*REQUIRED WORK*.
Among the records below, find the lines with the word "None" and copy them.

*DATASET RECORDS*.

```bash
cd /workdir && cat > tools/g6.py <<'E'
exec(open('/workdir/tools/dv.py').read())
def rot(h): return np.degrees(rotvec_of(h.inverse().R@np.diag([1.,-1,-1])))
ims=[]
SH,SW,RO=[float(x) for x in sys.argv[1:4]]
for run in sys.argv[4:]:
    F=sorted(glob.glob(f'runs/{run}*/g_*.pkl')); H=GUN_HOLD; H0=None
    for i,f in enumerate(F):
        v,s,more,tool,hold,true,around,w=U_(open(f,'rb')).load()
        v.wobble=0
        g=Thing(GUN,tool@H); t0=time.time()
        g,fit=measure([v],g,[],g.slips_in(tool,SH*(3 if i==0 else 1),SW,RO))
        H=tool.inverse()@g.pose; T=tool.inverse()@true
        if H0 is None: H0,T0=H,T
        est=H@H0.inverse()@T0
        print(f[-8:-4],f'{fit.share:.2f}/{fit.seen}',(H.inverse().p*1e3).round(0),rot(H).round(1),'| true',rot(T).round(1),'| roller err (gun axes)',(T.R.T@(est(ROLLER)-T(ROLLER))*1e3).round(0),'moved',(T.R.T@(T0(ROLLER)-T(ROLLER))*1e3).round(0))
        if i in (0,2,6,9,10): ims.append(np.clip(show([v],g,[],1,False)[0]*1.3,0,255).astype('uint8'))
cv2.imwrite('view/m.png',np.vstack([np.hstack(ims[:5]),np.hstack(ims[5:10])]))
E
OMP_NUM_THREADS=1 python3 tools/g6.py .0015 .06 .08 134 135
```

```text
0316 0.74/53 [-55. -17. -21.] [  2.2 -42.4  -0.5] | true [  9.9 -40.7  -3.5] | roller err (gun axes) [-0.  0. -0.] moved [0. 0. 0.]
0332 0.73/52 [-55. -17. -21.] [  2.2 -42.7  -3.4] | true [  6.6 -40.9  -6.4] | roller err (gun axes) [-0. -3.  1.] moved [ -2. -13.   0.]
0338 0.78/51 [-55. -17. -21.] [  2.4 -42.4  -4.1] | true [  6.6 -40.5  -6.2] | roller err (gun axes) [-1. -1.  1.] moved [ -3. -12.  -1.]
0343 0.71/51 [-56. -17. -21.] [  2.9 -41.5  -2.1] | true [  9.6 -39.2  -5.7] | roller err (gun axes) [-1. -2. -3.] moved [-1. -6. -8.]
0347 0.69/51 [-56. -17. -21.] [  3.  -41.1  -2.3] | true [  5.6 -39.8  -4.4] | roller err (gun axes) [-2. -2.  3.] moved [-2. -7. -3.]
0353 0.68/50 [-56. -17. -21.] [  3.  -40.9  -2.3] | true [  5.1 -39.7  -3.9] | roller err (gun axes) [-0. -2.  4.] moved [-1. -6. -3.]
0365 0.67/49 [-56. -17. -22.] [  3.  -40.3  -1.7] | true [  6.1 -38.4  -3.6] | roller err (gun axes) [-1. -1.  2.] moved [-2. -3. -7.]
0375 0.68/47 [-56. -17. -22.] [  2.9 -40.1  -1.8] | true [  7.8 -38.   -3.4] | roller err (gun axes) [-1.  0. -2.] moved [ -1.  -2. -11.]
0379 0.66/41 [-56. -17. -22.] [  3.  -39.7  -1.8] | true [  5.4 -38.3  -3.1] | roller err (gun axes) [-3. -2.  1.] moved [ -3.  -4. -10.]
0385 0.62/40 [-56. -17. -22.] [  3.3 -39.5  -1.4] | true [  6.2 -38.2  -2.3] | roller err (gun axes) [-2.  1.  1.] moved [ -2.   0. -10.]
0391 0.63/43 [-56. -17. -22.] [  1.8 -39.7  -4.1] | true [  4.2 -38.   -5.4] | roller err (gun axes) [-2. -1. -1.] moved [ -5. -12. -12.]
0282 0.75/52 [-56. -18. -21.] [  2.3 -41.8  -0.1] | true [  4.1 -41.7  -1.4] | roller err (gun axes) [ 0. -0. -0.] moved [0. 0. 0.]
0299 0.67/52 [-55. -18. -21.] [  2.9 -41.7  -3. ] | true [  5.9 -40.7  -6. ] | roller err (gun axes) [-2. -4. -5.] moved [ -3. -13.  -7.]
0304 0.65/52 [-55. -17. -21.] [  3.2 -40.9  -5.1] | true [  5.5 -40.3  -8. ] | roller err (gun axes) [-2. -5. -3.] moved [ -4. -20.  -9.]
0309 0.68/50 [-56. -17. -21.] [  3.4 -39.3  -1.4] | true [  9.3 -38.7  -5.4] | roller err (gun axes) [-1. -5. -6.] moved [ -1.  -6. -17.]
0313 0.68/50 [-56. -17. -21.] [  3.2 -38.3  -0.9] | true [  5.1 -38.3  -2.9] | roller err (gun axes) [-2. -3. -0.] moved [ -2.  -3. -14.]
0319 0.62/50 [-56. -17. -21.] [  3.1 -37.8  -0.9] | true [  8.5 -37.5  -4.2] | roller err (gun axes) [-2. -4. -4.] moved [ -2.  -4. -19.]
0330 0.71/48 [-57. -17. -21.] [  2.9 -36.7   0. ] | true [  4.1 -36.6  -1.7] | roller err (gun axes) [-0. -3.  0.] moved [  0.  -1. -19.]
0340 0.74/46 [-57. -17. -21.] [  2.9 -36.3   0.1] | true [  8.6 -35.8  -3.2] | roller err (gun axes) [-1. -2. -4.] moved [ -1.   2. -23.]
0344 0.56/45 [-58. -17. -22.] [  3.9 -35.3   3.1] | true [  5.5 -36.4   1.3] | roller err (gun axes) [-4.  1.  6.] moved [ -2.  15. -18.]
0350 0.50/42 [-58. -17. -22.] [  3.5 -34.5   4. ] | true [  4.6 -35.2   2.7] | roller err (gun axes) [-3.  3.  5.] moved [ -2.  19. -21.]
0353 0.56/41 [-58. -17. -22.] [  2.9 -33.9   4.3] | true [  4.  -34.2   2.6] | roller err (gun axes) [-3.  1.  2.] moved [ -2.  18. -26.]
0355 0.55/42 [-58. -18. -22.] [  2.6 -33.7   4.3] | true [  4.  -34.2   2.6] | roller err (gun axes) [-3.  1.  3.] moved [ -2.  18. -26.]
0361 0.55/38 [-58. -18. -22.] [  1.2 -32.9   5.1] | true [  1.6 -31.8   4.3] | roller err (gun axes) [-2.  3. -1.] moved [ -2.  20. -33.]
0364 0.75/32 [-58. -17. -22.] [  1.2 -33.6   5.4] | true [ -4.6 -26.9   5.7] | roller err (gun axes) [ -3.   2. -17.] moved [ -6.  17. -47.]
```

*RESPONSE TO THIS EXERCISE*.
    F=sorted(glob.glob(f'runs/{run}*/g_*.pkl')); H=GUN_HOLD; H0=None
        if H0 is None: H0,T0=H,T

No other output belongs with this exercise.